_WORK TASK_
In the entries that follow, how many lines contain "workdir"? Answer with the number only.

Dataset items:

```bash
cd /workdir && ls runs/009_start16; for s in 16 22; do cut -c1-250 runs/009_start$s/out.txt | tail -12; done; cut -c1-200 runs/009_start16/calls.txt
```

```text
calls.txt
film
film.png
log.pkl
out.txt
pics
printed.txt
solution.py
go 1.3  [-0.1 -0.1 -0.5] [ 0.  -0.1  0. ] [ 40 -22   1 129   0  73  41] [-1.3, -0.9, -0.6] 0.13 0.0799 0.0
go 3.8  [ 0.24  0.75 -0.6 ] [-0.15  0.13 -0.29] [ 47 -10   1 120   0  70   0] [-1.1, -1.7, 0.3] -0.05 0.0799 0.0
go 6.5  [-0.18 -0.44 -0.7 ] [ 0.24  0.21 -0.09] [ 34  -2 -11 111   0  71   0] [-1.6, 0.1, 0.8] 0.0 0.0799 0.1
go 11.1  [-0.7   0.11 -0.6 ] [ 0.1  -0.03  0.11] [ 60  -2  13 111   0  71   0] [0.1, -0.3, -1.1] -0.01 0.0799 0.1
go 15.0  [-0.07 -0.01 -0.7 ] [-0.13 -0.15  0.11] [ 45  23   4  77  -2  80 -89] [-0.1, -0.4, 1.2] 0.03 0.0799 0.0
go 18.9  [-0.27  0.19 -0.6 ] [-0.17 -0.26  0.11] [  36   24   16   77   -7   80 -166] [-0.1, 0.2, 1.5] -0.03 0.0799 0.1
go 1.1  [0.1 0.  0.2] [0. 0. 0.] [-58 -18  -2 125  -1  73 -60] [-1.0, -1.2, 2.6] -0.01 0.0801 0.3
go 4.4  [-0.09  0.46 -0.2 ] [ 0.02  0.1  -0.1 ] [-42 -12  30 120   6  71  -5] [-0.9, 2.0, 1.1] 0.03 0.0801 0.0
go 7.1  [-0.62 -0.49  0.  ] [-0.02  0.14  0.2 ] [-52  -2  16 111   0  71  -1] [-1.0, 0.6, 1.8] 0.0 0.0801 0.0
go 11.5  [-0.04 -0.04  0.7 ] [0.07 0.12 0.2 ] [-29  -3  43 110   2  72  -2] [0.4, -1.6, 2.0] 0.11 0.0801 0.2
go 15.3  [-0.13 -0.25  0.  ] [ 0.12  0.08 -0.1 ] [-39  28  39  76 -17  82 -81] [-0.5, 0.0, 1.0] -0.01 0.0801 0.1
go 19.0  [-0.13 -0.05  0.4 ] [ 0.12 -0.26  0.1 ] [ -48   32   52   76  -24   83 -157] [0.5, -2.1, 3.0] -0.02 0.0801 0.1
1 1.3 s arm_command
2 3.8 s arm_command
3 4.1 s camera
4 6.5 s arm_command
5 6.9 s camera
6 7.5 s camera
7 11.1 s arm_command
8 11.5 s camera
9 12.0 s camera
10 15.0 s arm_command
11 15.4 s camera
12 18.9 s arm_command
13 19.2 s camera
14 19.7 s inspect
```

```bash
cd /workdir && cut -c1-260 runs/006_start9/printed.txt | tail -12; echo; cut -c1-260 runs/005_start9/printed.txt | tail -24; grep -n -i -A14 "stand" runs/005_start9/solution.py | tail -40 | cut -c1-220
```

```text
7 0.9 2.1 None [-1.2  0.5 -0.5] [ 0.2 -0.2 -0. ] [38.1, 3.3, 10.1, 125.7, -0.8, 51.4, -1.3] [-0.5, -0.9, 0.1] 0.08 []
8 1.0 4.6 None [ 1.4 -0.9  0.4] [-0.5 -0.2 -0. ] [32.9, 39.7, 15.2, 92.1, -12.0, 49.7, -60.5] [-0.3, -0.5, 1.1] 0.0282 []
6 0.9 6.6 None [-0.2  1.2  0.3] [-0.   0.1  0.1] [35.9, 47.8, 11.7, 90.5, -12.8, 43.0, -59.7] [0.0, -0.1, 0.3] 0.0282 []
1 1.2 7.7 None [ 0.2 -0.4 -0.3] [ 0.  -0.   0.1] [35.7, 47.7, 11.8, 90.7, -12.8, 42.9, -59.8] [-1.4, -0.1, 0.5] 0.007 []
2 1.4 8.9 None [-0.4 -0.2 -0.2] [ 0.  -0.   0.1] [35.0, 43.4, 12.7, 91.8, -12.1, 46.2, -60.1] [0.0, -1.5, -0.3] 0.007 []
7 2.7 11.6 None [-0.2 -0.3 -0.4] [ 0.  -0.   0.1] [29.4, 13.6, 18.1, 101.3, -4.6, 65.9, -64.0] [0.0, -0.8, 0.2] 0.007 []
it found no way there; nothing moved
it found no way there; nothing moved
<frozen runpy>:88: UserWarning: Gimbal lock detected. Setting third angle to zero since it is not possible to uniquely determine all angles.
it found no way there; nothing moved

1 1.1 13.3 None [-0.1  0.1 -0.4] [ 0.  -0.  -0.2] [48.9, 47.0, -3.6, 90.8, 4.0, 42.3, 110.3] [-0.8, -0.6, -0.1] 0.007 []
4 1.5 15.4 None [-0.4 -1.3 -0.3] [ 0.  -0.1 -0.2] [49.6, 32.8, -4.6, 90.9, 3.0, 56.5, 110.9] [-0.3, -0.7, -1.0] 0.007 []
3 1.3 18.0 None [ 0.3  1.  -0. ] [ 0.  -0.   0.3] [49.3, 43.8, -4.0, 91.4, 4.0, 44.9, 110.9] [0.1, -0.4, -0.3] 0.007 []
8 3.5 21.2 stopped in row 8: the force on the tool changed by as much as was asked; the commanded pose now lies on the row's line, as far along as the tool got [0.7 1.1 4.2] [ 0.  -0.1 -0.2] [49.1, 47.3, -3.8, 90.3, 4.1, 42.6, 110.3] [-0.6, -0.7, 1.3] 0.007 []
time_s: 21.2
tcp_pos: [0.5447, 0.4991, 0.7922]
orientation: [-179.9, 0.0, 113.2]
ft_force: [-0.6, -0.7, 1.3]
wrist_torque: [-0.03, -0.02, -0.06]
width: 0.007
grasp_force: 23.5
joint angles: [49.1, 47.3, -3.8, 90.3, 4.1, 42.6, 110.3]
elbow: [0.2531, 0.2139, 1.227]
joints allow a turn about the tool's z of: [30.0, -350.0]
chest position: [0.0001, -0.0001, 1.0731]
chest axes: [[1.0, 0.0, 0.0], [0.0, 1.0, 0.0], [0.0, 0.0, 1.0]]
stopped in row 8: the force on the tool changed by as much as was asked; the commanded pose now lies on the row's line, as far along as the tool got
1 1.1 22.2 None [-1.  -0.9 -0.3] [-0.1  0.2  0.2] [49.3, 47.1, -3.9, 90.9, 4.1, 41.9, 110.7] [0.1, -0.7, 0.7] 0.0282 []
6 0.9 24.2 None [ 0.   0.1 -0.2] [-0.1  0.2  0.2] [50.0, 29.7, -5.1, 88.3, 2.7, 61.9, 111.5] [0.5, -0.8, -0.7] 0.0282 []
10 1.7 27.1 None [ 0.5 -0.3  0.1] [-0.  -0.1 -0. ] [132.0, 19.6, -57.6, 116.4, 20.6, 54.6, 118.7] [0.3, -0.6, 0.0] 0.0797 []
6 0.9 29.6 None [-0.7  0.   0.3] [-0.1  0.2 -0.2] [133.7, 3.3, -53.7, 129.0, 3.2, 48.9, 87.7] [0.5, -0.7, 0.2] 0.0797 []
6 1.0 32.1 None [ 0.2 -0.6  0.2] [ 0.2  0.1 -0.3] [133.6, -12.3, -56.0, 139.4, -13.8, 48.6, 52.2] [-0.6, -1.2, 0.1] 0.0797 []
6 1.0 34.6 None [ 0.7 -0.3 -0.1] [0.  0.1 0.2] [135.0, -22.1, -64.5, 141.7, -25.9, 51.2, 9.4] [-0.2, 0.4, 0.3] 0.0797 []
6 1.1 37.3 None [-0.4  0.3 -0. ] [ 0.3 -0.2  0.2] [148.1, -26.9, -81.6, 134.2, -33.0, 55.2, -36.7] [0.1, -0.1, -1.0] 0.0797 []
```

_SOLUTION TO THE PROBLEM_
2